Handed over.

by shauna   Sep 16, 2006


I was raveled in a deep relationship with a person who never cared,
there was no looking into his eyes there was no spark no love only a distant glare,
loving me had never been a part of what we had,
the only thing involved was me always being upset and mad.

He broke it off and I was left with only an empty heart,
after him all my relationships with family and friends fell apart,
I was scared to love again so any boy who came into my life was ignored,
my love life was left torn battered and vividly left unexplored.

I sat in my room and did nothing but cry and and feel alone,
the only thing I had left was a silent unringing phone.
When I met you I was drifting off becoming something no one could love,
my eyes were always swollen and my wrist covered in scars and dried up blood.
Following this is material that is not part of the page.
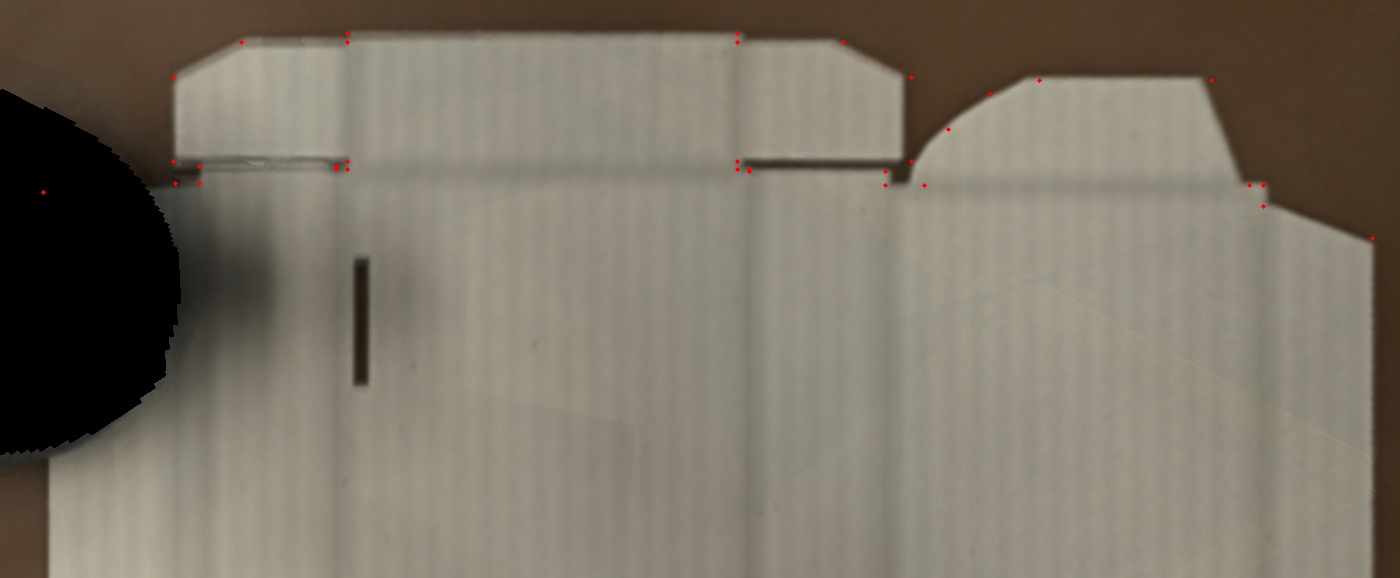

I took a leap and gave love another chance knowing i could easily be hurt,
I had nothing but doubts and in the back of my head a place where negative thoughts lurked.

But when you grabbed my hand for the first time and held me close even when I did wrong,
told me that no matter what you were staying in my life and your feelings for me would stay strong.
I took a step back and looked into your eyes,
and instead of seeing a person willing to hurt me a seen a really nice guy.

So I'm writing this to tell you I'm sorry for all the shit I put you through,
I've been praying and asking for a miracle and I guess god handed over you.